19 September 2022Share
A Brisbane-based postgraduate student who has been battling Multiple Sclerosis for the past decade has been awarded a masters degree from ACU in a special ceremony.
Thomas Cullen, 58, was presented with the award of Master of Theological Studies (Liturgy) at a Thanksgiving Mass at ACU Banyo’s Holy Spirit Chapel on September 15.
More than 100 people, including family and friends from Queensland, New South Wales and New Zealand, and fellow students, attended in support of Mr Cullen’s achievements.
Mr Cullen was diagnosed with progressive Multiple Sclerosis in 2012. It is a chronic disease that attacks the nervous system, disrupting the communication between the body and brain. Mr Cullen’s diagnosis took two years, resulting in doctors locating “innumerable” lesions on his brain.

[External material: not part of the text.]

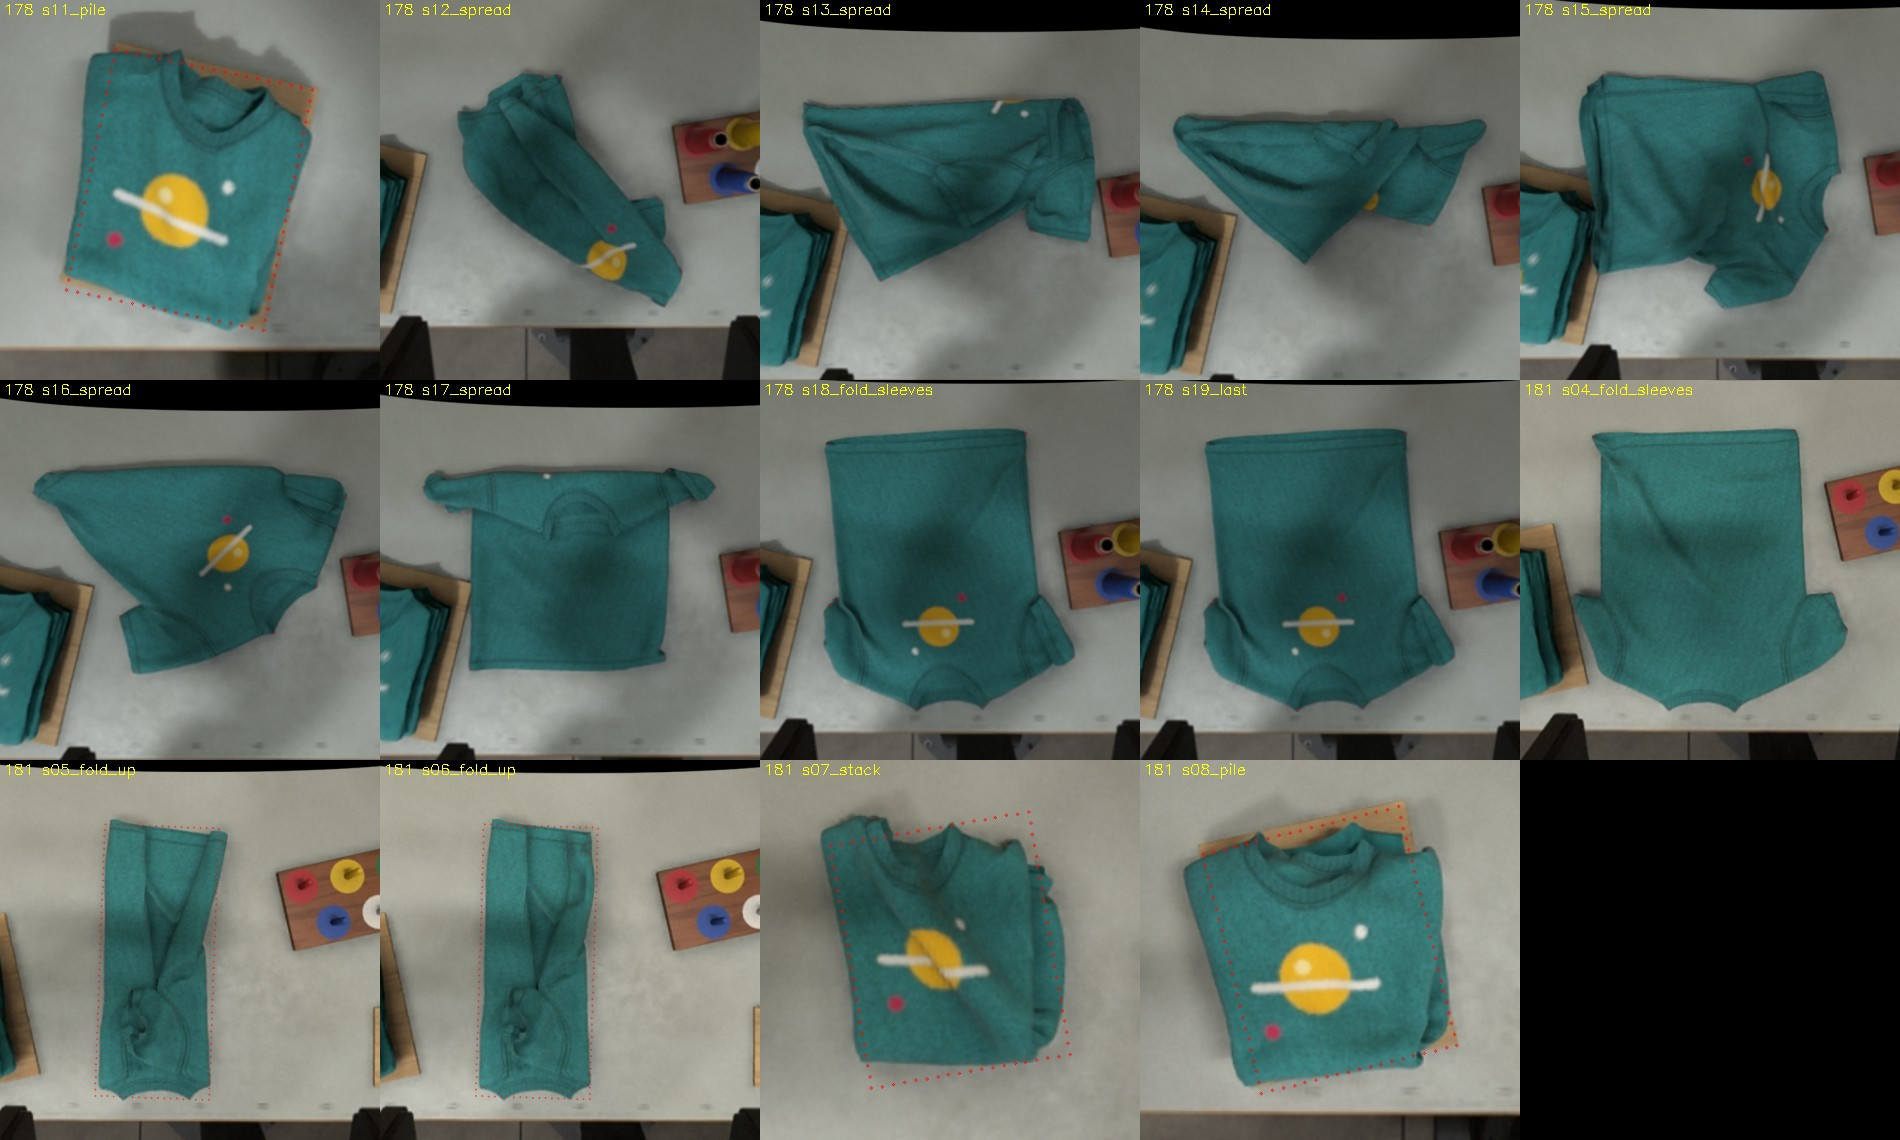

At the time of his diagnosis, Mr Cullen was studying ACU’s Graduate Diploma in Theological Studies. He said his academic milestone was due in part to receiving the ACU Centre for Liturgy’s Postgraduate Scholarship in 2020. Mr Cullen said the Centre’s Director, Professor Clare Johnson, inspired him to pursue a masters degree in spite of his MS diagnosis.
“She got me through my postgraduate diploma studies in liturgy and inspired me to go on,” Mr Cullen said.
“I never thought I would be in this position to receive this wonderful award of the masters.
“So many people have contributed to this journey. I have been carried by prayer and I have reached, finally, this moment.”
ACU Chancellor, the Honourable Martin Daubney AM KC, awarded Mr Cullen his masters degree during the ceremony, saying he reached the milestone achievement “through his faith and trust in God”.
As well as the award of a masters degree, the university also gifted Mr Cullen with a plaque of St Mary of the Cross MacKillop, the patron saint of ACU.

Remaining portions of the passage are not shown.